И на самом деле все оказалось в наилучшем порядке: отец взял маму за руку и вывел из тупика на простор. Ее, которая не смела быть собой, не смела иметь что-либо свое, которая существовала только для других, ее он учил человеческому достоинству. Отец никогда не капризничал, редко проявлял нетерпение. Поначалу у мамы совершенно не ладилось с домашним хозяйством, она ничего не могла делать самостоятельно, не решалась и слова сказать прислуге...

Но отец вселял в нее мужество, помогал ей, утешал, хвалил ее, улыбался над неудачами, но не осуждал... Он сделал человека из той, которая почти превратилась в автомат...

Сейчас маме за восемьдесят, а отец давно умер. Но когда речь заходит об отце, мама говорит:

— Всем, что есть во мне, что я сумела сделать для вас, детей, я обязана отцу. Думаю, что такого человека, как отец, больше никогда не будет...

Я тоже часто так думаю.

СТРАНСТВУЮЩИЙ ШКОЛЯР

Однажды в школьные годы мне довелось путешествовать во время каникул без родителей, брата и сестер: вместе с другими «странствующими школярами» я отправился в прекрасную Голландию...

Теперь мало кто знает, что означало тогда, на рубеже столетий, понятие «странствующий школяр». Означало же оно организацию юных, единение восставших против старых нравов, мещанства, кастовости и лицемерия. Этого не было записано в уставе общества, гласившем лишь, что «странствующие школяры» занимаются туристскими походами, но такова была идея, заложенная в «странствиях».
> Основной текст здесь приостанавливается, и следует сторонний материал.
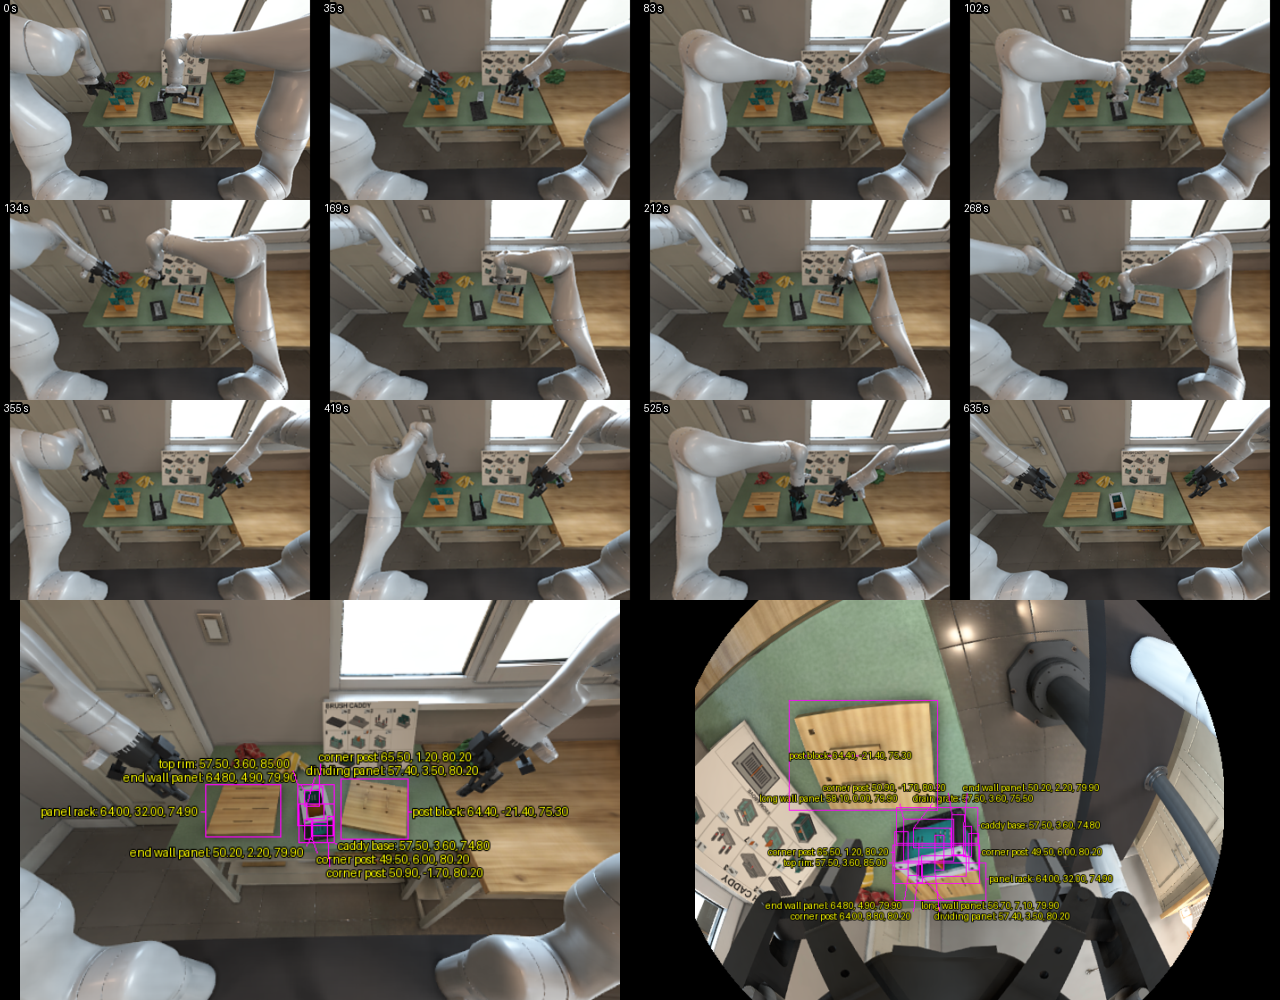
Здесь царили вольный дух и беспечность. Чем несуразнее была одежда, чем грубее нравы, тем лучше! Там насмехались над прогулками, отправлялись в дальние поездки, презирали иностранные слова, табак, алкоголь, флирт, возрождая дух бродячих школяров! Как и те, в путь отправлялись с мандолиной и «бренчалкой», то есть гитарой. Вновь открывали бесконечное богатство народных песен, вечерами, прежде чем улечься на сеновал, играли и пели крестьянам. На постоялые дворы не ходили, ночевали только в сараях или в ригах, а на закате прыгали через костры — ведь среди членов общества были и девушки. Правда, самые бывалые «странствующие школяры» взирали на них скептически и никогда не брали с собой в дальние походы, но для пения, стряпни и штопания носков они кое-когда вполне годились.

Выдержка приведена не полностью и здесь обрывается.